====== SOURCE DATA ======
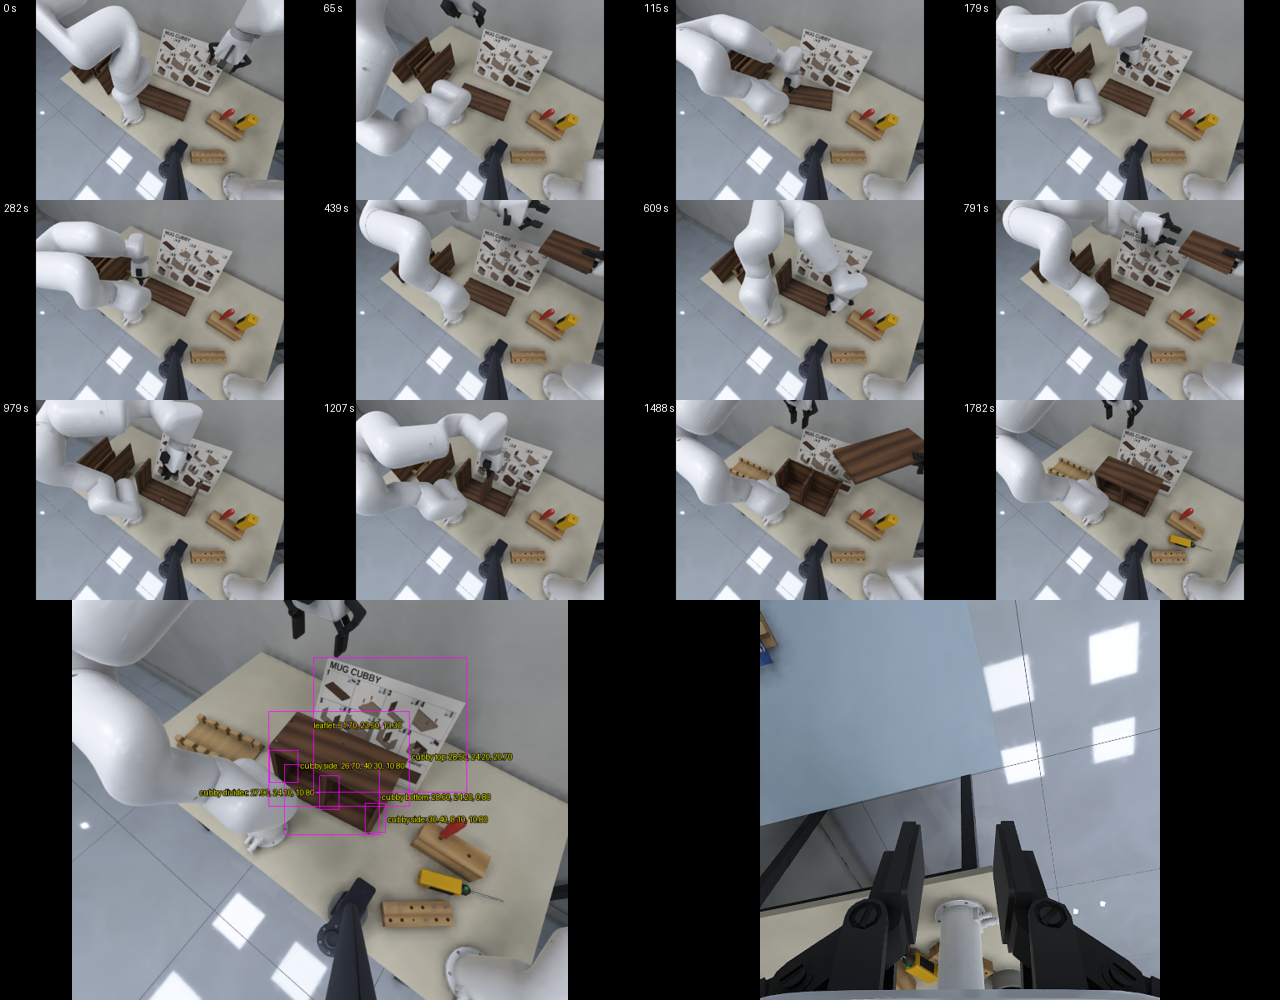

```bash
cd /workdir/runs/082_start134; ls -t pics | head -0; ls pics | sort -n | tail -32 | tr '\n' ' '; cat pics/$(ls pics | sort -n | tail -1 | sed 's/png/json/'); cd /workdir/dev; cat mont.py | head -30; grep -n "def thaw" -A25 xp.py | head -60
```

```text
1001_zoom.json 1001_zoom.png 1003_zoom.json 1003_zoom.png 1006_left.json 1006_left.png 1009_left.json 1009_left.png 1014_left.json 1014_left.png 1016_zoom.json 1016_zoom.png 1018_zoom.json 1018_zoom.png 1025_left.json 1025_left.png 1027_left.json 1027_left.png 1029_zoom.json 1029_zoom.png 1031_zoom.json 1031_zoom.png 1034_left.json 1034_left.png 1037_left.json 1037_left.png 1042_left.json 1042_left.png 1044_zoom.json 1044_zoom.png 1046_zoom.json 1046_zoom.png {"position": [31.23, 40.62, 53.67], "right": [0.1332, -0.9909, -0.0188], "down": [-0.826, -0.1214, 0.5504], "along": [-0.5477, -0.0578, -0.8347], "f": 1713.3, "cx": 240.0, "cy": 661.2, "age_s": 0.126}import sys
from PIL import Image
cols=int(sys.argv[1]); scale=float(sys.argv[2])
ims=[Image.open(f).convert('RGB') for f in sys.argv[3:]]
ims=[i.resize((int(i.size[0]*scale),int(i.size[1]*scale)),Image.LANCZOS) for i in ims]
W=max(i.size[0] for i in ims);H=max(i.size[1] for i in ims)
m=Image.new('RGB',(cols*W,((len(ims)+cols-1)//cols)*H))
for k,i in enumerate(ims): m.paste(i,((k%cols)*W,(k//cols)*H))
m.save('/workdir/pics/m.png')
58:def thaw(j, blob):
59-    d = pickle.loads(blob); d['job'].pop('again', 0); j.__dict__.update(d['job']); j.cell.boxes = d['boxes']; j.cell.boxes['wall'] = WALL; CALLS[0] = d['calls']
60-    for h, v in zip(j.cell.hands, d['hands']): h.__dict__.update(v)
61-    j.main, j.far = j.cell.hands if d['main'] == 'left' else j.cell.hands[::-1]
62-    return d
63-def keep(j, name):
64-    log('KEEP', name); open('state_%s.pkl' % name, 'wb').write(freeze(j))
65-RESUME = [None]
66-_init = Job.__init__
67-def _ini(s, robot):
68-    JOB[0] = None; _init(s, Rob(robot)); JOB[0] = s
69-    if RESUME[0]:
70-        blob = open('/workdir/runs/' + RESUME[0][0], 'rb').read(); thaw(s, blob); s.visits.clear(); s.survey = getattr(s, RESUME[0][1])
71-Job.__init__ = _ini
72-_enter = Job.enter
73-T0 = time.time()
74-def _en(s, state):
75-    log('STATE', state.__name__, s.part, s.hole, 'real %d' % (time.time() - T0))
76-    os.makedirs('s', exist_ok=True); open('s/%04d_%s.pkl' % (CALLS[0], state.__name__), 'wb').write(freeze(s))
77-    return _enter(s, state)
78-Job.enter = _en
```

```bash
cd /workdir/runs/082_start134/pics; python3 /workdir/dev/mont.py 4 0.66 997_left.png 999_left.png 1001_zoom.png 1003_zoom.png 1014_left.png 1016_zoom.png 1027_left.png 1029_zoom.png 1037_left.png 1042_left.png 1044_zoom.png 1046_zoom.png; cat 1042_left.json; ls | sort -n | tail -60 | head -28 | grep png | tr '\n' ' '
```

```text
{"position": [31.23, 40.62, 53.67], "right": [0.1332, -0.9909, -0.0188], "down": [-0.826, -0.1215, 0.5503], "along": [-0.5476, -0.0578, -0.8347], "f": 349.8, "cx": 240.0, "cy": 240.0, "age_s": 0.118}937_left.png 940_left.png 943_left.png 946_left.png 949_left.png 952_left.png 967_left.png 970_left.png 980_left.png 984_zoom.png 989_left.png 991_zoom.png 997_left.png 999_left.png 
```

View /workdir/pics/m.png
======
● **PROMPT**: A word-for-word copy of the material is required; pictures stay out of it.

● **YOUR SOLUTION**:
```bash
cd /workdir/runs/082_start134; ls -t pics | head -0; ls pics | sort -n | tail -32 | tr '\n' ' '; cat pics/$(ls pics | sort -n | tail -1 | sed 's/png/json/'); cd /workdir/dev; cat mont.py | head -30; grep -n "def thaw" -A25 xp.py | head -60
```

```text
1001_zoom.json 1001_zoom.png 1003_zoom.json 1003_zoom.png 1006_left.json 1006_left.png 1009_left.json 1009_left.png 1014_left.json 1014_left.png 1016_zoom.json 1016_zoom.png 1018_zoom.json 1018_zoom.png 1025_left.json 1025_left.png 1027_left.json 1027_left.png 1029_zoom.json 1029_zoom.png 1031_zoom.json 1031_zoom.png 1034_left.json 1034_left.png 1037_left.json 1037_left.png 1042_left.json 1042_left.png 1044_zoom.json 1044_zoom.png 1046_zoom.json 1046_zoom.png {"position": [31.23, 40.62, 53.67], "right": [0.1332, -0.9909, -0.0188], "down": [-0.826, -0.1214, 0.5504], "along": [-0.5477, -0.0578, -0.8347], "f": 1713.3, "cx": 240.0, "cy": 661.2, "age_s": 0.126}import sys
from PIL import Image
cols=int(sys.argv[1]); scale=float(sys.argv[2])
ims=[Image.open(f).convert('RGB') for f in sys.argv[3:]]
ims=[i.resize((int(i.size[0]*scale),int(i.size[1]*scale)),Image.LANCZOS) for i in ims]
W=max(i.size[0] for i in ims);H=max(i.size[1] for i in ims)
m=Image.new('RGB',(cols*W,((len(ims)+cols-1)//cols)*H))
for k,i in enumerate(ims): m.paste(i,((k%cols)*W,(k//cols)*H))
m.save('/workdir/pics/m.png')
58:def thaw(j, blob):
59-    d = pickle.loads(blob); d['job'].pop('again', 0); j.__dict__.update(d['job']); j.cell.boxes = d['boxes']; j.cell.boxes['wall'] = WALL; CALLS[0] = d['calls']
60-    for h, v in zip(j.cell.hands, d['hands']): h.__dict__.update(v)
61-    j.main, j.far = j.cell.hands if d['main'] == 'left' else j.cell.hands[::-1]
62-    return d
63-def keep(j, name):
64-    log('KEEP', name); open('state_%s.pkl' % name, 'wb').write(freeze(j))
65-RESUME = [None]
66-_init = Job.__init__
67-def _ini(s, robot):
68-    JOB[0] = None; _init(s, Rob(robot)); JOB[0] = s
69-    if RESUME[0]:
70-        blob = open('/workdir/runs/' + RESUME[0][0], 'rb').read(); thaw(s, blob); s.visits.clear(); s.survey = getattr(s, RESUME[0][1])
71-Job.__init__ = _ini
72-_enter = Job.enter
73-T0 = time.time()
74-def _en(s, state):
75-    log('STATE', state.__name__, s.part, s.hole, 'real %d' % (time.time() - T0))
76-    os.makedirs('s', exist_ok=True); open('s/%04d_%s.pkl' % (CALLS[0], state.__name__), 'wb').write(freeze(s))
77-    return _enter(s, state)
78-Job.enter = _en
```

```bash
cd /workdir/runs/082_start134/pics; python3 /workdir/dev/mont.py 4 0.66 997_left.png 999_left.png 1001_zoom.png 1003_zoom.png 1014_left.png 1016_zoom.png 1027_left.png 1029_zoom.png 1037_left.png 1042_left.png 1044_zoom.png 1046_zoom.png; cat 1042_left.json; ls | sort -n | tail -60 | head -28 | grep png | tr '\n' ' '
```

```text
{"position": [31.23, 40.62, 53.67], "right": [0.1332, -0.9909, -0.0188], "down": [-0.826, -0.1215, 0.5503], "along": [-0.5476, -0.0578, -0.8347], "f": 349.8, "cx": 240.0, "cy": 240.0, "age_s": 0.118}937_left.png 940_left.png 943_left.png 946_left.png 949_left.png 952_left.png 967_left.png 970_left.png 980_left.png 984_zoom.png 989_left.png 991_zoom.png 997_left.png 999_left.png 
```

View /workdir/pics/m.png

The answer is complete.